Wien, im August 1998 Georg Markus

      »KATHARINA HABSBURG-LOTHRINGEN

      GEB. SCHRATT«

       Die Ehe mit dem Kaiser

      Das Erzbischöfliche Ordinariat in Wien. Ein Barockpalais, vis-à-vis dem Stephansdom im Herzen der k. u. k. Haupt- und Residenzstadt gelegen, Mitte des 17. Jahrhunderts von Giovanni Coccapani erbaut. In dem prunkvollen und weitläufigen Gebäudekomplex, der den Erzbischöfen von Wien als Amtssitz dient, befindet sich ein kleines Gotteshaus, die Andreaskapelle. Teile des alten Gemäuers dieser Kapelle sind gotischen Ursprungs und gehörten zum seinerzeitigen Pfarrhof von St. Stephan.

      Wien, in den letzten Jahren der Monarchie. Ein alter Herr, von den Lasten eines sorgenreichen Lebens gezeichnet, und eine um 23 Jahre jüngere Frau betreten das Erzbischöfliche Palais. Ein Priester geleitet sie in die Andreaskapelle, wo die beiden getraut werden. Sie gehen eine Ehe ein, die »vor Gott« geschlossen, vor der Öffentlichkeit aber geheimgehalten wird. Dieses Paar konnte und durfte eine »normale« Hochzeit nicht feiern. Denn er war der Kaiser von Österreich und sie die Tochter eines Schnittwarenhändlers aus Baden bei Wien, von Beruf Schauspielerin. Beide waren verwitwet. So unterschiedlich ihre Herkunft, ihr gesellschaftlicher Rang auch gewesen sind, zum Zeitpunkt dieser Eheschließung verband sie doch eine rund drei Jahrzehnte andauernde Romanze, wie sie in der Geschichte der österreichisch-ungarischen Monarchie einmalig war: die Liebe zwischen Kaiser Franz Joseph I. und der Hofschauspielerin Katharina Schratt.

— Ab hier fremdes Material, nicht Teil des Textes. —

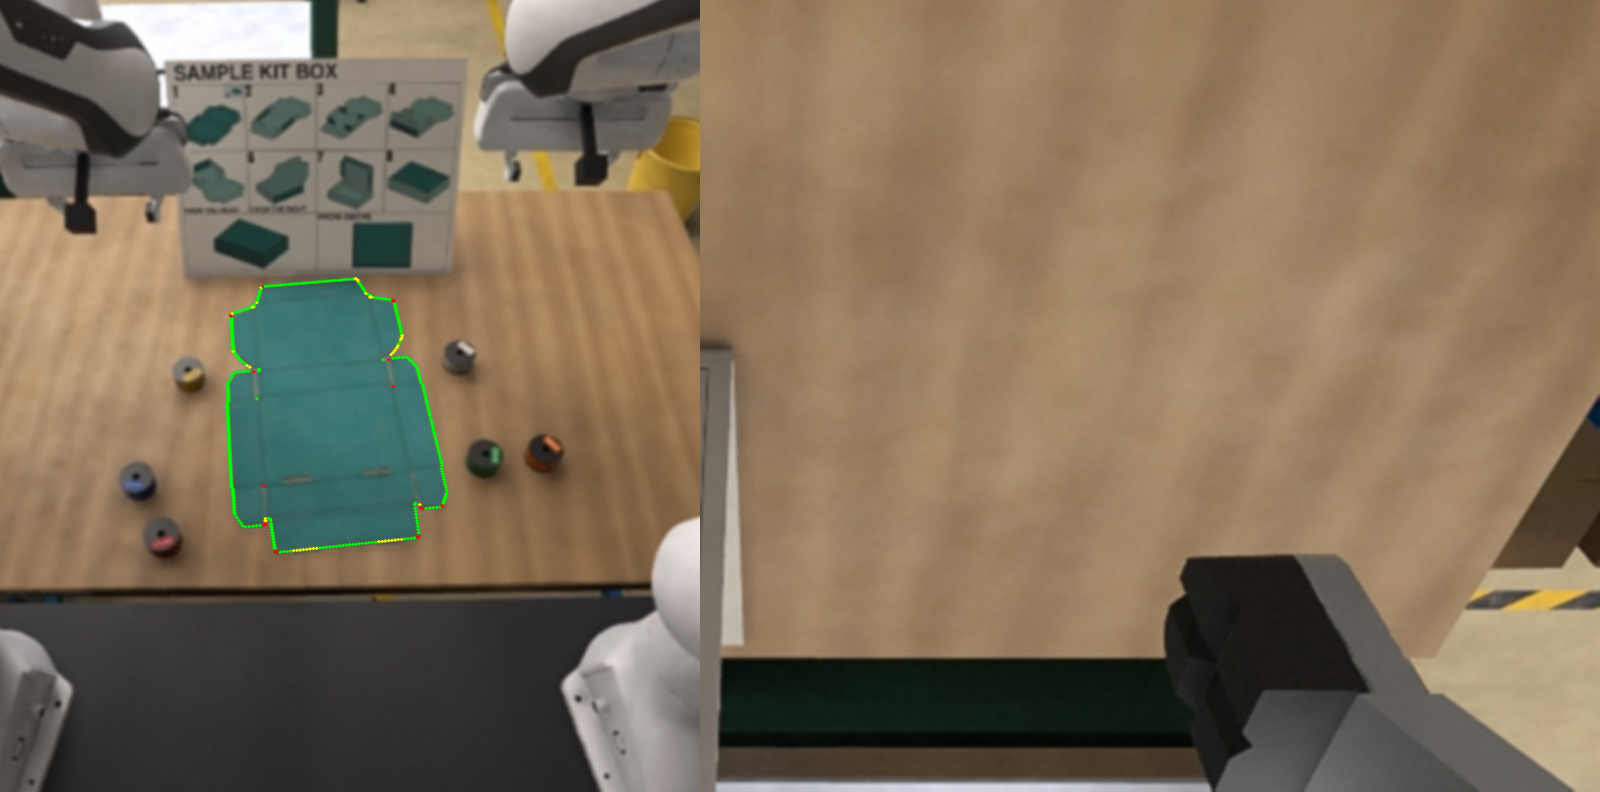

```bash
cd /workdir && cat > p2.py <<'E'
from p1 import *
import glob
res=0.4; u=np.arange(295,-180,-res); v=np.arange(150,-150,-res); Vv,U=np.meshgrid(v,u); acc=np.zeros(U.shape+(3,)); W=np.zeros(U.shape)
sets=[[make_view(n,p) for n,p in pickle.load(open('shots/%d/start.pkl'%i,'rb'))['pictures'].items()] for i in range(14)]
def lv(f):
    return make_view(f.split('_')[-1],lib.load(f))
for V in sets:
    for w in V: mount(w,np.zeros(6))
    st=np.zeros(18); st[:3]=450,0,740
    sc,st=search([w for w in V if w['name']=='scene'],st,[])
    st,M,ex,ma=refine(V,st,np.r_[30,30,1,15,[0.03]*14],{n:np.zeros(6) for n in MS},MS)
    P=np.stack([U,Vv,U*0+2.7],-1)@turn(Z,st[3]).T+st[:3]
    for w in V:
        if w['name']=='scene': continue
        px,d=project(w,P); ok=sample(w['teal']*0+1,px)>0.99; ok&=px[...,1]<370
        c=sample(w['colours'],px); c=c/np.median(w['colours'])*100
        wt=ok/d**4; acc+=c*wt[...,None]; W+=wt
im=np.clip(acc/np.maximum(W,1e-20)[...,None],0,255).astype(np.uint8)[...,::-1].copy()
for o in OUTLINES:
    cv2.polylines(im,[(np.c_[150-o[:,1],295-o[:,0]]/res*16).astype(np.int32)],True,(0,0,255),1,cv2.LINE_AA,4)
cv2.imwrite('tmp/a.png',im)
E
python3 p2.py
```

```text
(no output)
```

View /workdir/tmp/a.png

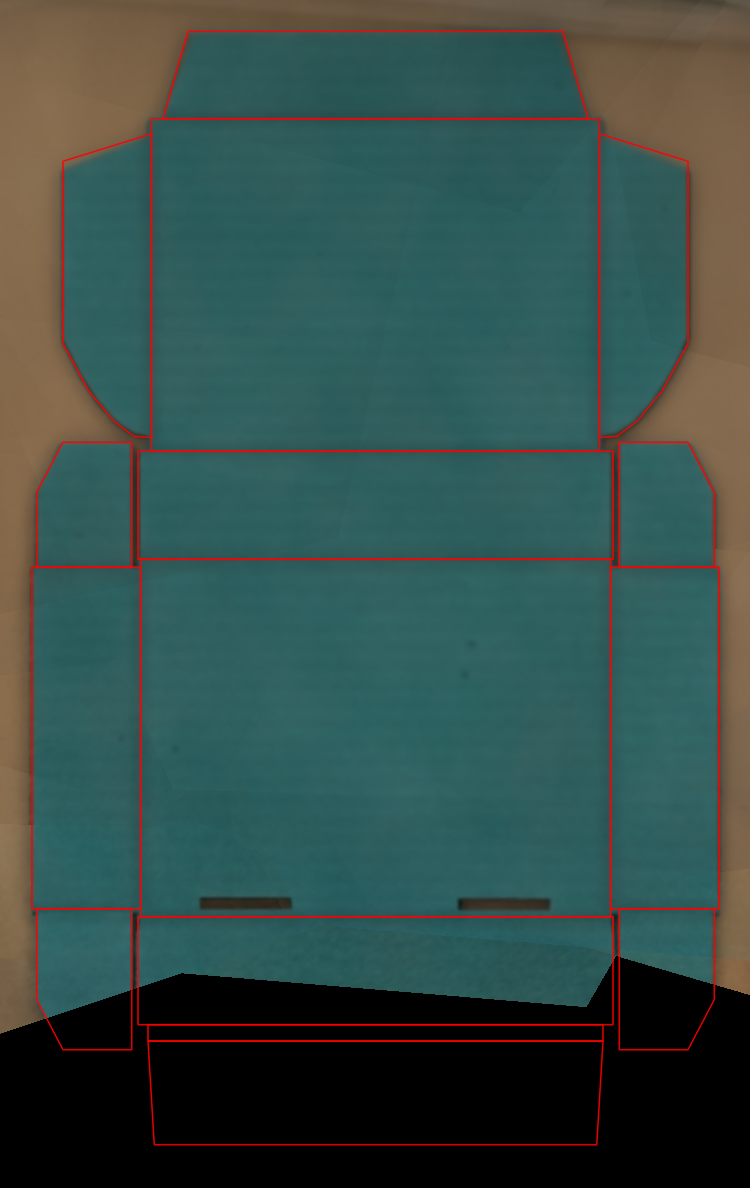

      »Gewissensehe« nennt die katholische Kirche diese Form der geheimgehaltenen Legalisierung einer Verbindung. Damals wie heute werden diese Gewissensehen äußerst selten eingegangen, denn normalerweise will man seinen Partner vor Zeugen und vor der Öffentlichkeit heiraten.

      Diese Hochzeit mußte aber geheim bleiben. Wie kommt es, daß das Geheimnis um die Trauung heute, Jahrzehnte nach der Zeremonie, doch bekannt wird?

      Um dies zu ergründen, versetzen wir uns in das Jahr 1934. Der Kaiser war seit 18 Jahren tot, Katharina Schratt lebte, mehr als 80 Jahre alt, zurückgezogen in Wien. Die noch junge und doch schon wieder im Sterben befindliche Erste Republik hatte gerade einen Bürgerkrieg, der mehr als 300 Tote und 700 Verwunderte forderte, überstanden. Die Sozialdemokratische Partei Österreichs war von der christlichsozialen Regierung verboten worden, ihre Führer wurden inhaftiert, neun von ihnen zum Tode verurteilt und hingerichtet, anderen gelang die Flucht ins Ausland, von wo sie im Untergrund weiterarbeiteten.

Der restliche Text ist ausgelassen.